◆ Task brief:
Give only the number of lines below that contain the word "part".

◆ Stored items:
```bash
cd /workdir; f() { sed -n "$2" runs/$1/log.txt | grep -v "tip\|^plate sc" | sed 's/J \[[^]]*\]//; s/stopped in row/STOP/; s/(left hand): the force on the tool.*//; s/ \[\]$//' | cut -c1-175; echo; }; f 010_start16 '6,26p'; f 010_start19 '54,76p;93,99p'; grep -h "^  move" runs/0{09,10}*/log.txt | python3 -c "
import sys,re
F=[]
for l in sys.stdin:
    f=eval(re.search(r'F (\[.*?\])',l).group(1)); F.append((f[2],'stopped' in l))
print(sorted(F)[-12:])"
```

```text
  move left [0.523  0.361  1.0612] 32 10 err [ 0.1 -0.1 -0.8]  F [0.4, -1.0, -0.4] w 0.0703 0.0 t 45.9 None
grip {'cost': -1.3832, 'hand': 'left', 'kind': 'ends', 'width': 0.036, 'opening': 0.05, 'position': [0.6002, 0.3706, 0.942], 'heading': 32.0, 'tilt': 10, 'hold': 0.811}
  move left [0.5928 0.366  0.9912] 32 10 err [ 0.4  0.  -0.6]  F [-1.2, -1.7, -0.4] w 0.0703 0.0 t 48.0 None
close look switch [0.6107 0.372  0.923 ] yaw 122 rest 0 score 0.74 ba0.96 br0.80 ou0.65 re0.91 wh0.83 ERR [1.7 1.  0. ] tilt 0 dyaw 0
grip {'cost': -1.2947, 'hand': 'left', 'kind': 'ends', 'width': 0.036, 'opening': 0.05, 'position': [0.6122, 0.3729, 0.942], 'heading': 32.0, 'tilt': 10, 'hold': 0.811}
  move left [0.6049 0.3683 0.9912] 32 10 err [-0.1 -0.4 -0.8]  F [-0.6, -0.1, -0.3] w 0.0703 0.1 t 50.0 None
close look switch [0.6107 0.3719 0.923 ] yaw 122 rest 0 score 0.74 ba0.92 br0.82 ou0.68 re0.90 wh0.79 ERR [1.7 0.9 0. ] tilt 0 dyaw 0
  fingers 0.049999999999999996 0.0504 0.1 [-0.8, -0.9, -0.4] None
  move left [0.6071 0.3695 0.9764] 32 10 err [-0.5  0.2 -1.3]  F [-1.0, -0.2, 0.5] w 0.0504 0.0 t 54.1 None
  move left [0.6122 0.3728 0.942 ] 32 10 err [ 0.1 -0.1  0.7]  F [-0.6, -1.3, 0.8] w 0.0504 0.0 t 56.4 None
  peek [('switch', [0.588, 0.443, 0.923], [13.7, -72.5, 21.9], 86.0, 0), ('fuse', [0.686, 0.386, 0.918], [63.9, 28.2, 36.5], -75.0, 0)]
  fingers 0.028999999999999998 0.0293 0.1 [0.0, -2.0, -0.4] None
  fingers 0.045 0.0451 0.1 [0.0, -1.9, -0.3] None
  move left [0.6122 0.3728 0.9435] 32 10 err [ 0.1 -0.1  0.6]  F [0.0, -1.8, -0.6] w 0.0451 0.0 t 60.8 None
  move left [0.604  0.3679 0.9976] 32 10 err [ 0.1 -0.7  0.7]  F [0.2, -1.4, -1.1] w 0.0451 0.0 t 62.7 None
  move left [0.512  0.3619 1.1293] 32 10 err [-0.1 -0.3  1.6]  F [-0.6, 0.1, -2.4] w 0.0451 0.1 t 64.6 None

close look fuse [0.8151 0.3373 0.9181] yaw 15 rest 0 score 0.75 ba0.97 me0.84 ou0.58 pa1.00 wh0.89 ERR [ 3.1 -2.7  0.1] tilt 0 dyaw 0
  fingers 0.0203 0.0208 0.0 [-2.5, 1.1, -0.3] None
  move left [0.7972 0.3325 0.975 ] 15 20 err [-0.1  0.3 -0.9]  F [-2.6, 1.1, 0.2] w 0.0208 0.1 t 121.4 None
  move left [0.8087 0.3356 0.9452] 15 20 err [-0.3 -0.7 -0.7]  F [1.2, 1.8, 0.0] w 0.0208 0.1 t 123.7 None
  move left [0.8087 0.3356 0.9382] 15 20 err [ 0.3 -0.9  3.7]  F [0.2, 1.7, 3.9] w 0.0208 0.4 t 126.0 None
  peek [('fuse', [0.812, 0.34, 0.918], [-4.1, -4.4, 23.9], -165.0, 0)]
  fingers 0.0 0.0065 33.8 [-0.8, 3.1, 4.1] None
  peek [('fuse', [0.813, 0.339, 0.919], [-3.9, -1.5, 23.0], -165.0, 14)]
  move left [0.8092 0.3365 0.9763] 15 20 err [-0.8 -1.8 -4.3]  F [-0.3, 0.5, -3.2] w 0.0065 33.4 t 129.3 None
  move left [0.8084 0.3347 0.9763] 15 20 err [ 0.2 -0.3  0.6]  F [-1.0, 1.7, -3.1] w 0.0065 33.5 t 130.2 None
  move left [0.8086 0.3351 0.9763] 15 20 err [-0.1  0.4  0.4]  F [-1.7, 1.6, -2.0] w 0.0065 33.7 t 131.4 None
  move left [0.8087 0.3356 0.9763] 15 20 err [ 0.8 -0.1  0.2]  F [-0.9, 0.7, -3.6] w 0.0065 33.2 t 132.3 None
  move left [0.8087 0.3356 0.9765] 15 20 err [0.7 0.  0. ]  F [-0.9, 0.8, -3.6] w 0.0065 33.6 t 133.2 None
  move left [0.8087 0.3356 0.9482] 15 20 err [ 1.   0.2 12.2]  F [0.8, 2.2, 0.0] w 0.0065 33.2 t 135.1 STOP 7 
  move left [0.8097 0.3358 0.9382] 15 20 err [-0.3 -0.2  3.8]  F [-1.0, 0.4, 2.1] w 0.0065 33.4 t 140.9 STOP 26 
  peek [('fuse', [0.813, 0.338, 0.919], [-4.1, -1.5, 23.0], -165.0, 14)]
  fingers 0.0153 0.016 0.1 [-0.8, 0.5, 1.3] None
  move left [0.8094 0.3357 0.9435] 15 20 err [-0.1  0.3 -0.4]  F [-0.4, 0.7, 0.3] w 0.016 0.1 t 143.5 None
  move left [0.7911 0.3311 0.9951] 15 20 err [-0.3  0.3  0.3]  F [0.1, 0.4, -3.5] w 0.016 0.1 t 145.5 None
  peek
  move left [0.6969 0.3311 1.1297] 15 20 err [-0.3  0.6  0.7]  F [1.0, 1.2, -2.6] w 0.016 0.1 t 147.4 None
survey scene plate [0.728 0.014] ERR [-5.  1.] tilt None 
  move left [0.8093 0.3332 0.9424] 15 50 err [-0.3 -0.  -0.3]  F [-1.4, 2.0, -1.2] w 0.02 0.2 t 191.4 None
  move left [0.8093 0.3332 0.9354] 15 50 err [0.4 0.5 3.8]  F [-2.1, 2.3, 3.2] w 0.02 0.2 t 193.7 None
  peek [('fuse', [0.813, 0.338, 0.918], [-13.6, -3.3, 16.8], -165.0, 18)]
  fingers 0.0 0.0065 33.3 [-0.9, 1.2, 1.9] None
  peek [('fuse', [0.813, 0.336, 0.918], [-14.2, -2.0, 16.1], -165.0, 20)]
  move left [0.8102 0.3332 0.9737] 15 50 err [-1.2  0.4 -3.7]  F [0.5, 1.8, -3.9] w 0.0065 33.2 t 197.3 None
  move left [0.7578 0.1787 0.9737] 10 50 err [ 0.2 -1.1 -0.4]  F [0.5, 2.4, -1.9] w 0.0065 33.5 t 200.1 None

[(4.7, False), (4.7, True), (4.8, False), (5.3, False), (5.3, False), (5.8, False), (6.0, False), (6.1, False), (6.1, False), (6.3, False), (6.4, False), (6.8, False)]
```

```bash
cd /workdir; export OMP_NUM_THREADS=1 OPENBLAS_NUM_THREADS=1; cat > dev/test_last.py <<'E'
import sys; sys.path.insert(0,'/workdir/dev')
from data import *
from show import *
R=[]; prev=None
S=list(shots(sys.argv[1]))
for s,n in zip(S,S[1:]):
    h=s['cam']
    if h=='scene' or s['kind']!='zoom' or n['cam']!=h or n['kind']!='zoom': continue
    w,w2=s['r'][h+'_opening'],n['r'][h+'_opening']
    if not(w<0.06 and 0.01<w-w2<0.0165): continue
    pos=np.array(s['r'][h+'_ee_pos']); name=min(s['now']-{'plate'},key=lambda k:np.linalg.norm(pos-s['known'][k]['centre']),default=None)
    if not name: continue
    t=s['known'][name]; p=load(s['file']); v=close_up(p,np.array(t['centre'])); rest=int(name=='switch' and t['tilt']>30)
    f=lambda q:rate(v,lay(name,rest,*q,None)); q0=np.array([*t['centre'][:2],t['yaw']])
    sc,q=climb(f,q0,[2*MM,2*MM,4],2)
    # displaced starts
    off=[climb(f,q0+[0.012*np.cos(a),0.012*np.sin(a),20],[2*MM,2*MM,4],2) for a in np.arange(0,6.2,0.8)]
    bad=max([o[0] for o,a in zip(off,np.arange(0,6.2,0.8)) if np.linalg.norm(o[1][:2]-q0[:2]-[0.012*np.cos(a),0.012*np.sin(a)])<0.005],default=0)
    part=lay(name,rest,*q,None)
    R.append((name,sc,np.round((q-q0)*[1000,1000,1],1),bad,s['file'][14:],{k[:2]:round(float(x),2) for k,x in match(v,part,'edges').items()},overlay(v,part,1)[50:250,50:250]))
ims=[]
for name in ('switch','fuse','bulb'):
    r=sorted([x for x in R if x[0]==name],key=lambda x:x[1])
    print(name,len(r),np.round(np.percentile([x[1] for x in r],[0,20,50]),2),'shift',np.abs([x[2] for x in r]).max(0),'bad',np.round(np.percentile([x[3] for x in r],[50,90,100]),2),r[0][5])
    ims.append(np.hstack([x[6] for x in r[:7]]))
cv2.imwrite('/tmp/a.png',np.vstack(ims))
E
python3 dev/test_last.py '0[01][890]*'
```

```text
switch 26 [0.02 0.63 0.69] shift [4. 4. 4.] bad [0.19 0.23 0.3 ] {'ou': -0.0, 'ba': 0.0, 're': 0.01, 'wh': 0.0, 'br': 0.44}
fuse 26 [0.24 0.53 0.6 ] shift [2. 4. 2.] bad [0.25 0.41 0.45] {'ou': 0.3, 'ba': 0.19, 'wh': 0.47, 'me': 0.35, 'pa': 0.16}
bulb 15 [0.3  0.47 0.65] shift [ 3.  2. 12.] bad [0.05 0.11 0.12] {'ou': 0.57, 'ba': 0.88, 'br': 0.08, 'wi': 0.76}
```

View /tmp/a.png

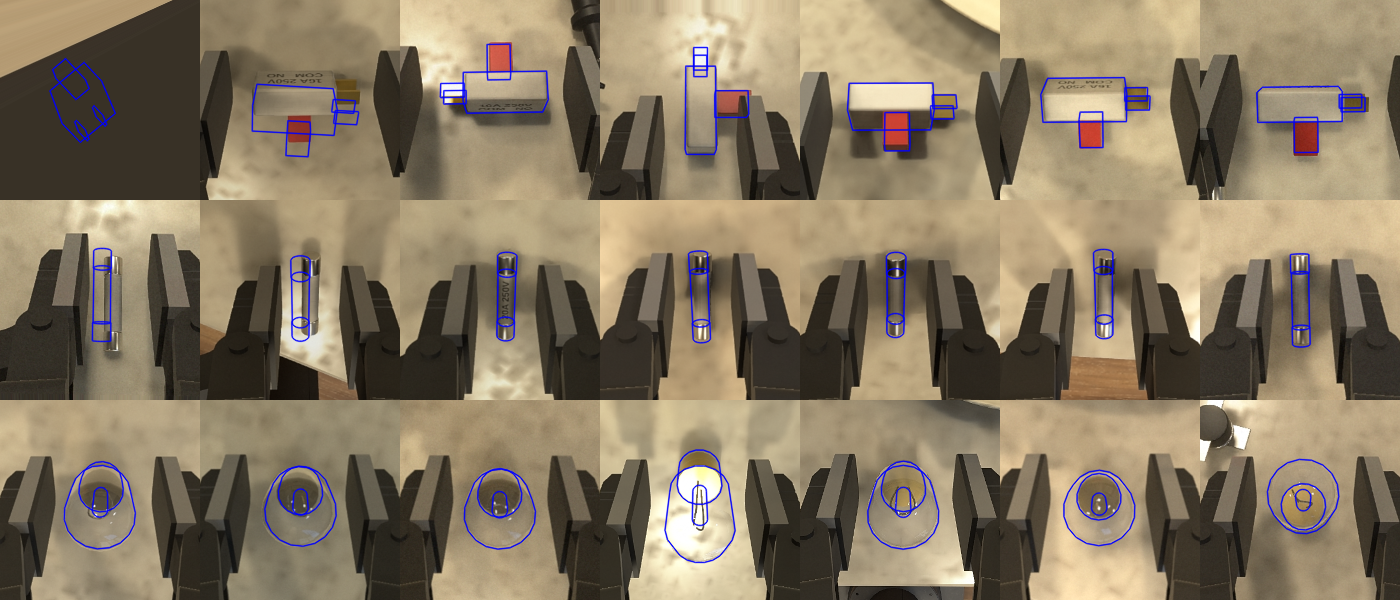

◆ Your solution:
2